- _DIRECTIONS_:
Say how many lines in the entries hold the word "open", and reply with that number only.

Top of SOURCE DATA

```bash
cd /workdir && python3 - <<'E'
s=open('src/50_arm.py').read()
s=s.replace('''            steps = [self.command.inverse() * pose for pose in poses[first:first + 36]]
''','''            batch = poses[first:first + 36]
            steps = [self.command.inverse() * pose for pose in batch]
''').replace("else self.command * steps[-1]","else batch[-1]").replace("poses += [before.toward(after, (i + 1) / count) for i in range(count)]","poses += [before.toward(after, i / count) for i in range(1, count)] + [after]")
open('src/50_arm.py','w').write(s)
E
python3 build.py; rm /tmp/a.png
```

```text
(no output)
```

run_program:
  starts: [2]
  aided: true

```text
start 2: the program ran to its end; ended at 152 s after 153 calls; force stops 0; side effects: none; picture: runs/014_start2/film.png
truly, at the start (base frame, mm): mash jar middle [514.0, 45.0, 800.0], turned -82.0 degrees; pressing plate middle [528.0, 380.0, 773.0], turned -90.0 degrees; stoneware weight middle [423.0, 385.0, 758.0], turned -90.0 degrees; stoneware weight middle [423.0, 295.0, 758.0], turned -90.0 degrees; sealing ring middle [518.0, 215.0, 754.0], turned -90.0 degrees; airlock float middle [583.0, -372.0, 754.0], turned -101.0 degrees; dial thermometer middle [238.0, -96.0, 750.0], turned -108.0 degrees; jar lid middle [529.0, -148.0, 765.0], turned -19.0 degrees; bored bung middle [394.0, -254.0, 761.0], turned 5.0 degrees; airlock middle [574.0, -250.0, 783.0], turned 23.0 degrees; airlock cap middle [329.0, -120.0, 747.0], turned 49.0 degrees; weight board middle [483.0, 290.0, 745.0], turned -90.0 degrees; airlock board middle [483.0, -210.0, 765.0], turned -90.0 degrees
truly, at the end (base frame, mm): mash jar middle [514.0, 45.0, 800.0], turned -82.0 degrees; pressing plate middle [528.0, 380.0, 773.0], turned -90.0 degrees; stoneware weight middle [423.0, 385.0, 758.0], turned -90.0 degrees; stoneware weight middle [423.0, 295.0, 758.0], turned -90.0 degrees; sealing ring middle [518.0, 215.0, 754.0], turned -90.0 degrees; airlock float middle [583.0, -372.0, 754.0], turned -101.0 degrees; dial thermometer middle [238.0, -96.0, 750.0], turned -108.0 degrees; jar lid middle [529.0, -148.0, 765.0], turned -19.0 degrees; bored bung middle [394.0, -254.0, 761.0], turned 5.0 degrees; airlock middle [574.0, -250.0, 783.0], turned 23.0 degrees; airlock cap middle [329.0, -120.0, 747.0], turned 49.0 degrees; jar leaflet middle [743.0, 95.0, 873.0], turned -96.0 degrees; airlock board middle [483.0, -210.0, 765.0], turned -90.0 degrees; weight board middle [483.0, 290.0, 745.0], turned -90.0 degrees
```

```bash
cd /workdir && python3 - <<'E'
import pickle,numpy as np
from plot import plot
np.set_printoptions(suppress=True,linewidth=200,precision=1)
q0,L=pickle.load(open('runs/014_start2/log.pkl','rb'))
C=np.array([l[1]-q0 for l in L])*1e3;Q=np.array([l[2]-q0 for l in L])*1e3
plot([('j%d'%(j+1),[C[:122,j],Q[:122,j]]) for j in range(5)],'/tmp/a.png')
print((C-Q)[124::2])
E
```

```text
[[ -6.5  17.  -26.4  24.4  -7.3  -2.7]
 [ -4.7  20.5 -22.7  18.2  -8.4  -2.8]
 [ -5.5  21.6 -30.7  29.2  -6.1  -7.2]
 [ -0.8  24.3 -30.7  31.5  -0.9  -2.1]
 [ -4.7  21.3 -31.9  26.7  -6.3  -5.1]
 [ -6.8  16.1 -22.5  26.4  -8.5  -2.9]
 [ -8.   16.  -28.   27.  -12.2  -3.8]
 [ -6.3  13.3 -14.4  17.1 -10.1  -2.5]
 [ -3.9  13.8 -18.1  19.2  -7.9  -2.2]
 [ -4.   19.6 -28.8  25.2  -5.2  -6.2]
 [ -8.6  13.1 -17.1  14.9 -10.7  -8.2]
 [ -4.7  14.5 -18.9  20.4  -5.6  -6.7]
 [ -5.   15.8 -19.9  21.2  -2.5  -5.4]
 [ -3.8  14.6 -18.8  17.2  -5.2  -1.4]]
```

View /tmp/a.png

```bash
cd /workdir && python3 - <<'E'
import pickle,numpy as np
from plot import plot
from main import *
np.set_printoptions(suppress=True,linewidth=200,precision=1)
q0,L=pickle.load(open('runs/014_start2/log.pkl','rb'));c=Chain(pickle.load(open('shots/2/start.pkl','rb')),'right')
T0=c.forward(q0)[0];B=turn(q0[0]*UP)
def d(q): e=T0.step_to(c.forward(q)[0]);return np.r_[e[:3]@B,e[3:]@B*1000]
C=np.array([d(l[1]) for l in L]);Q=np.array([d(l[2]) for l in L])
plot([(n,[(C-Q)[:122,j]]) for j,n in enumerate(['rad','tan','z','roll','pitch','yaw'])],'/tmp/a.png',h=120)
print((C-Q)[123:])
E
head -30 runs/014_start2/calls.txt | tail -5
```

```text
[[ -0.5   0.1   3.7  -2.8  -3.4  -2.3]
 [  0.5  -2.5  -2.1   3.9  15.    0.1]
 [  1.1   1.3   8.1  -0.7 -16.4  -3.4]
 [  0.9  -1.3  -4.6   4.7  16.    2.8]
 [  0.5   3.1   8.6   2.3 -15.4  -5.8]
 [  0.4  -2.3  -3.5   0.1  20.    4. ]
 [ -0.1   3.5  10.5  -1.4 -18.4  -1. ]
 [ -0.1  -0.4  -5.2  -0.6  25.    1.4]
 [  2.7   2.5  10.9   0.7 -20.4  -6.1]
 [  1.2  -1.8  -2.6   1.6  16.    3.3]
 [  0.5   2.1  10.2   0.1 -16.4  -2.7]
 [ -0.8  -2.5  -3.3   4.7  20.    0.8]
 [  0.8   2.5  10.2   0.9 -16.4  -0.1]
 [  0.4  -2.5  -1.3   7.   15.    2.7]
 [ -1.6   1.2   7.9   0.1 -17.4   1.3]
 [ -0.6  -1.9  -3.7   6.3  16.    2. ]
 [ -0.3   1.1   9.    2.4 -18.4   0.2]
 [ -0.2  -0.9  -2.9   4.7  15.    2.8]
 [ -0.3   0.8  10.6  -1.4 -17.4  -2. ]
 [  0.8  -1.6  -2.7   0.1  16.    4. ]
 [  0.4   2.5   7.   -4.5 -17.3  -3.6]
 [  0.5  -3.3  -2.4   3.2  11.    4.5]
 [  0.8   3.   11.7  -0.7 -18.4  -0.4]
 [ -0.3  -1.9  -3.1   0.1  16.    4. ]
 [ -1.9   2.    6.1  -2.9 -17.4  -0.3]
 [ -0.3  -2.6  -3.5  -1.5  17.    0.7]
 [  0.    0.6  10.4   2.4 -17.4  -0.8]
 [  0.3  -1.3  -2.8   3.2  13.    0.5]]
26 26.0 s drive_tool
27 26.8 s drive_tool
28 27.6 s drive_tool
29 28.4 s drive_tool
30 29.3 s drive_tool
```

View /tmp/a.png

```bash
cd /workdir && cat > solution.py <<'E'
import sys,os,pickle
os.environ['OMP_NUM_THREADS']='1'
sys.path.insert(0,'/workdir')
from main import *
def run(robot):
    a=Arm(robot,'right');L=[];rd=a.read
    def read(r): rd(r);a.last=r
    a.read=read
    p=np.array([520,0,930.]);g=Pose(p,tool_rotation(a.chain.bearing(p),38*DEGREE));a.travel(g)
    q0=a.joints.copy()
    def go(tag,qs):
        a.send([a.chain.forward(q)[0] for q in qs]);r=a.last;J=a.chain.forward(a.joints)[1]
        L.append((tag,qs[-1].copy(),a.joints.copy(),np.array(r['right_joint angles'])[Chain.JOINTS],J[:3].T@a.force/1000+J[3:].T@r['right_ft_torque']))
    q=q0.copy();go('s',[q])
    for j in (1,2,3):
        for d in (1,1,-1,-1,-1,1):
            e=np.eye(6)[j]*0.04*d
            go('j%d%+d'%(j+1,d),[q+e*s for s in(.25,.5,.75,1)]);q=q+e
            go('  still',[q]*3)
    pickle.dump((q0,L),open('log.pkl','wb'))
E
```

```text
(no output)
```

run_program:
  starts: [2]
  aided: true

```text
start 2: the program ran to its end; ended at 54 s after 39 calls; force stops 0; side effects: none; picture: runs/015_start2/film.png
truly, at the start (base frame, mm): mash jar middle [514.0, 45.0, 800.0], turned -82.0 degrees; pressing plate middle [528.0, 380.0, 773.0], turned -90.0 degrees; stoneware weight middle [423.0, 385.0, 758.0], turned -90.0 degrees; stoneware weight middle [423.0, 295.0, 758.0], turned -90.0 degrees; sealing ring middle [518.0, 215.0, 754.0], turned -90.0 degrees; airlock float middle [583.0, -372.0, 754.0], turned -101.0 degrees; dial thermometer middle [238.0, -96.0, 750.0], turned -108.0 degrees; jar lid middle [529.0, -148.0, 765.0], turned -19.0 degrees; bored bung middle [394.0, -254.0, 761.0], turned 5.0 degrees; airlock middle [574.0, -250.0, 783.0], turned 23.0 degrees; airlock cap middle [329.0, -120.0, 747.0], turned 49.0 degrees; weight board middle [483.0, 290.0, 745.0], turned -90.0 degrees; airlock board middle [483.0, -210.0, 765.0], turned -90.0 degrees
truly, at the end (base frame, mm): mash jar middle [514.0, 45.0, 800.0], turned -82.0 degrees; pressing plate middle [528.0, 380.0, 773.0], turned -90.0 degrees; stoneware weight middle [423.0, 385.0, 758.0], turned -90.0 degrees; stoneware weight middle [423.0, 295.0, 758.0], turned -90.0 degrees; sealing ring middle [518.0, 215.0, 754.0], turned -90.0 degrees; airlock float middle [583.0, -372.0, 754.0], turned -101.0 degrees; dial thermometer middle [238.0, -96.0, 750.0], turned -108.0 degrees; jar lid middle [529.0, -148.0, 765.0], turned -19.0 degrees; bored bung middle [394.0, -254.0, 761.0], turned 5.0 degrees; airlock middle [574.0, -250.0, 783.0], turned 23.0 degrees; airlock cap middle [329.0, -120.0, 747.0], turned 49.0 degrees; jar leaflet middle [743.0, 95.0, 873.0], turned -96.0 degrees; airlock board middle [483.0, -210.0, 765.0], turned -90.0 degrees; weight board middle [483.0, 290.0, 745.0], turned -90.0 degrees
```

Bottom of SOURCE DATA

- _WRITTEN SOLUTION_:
5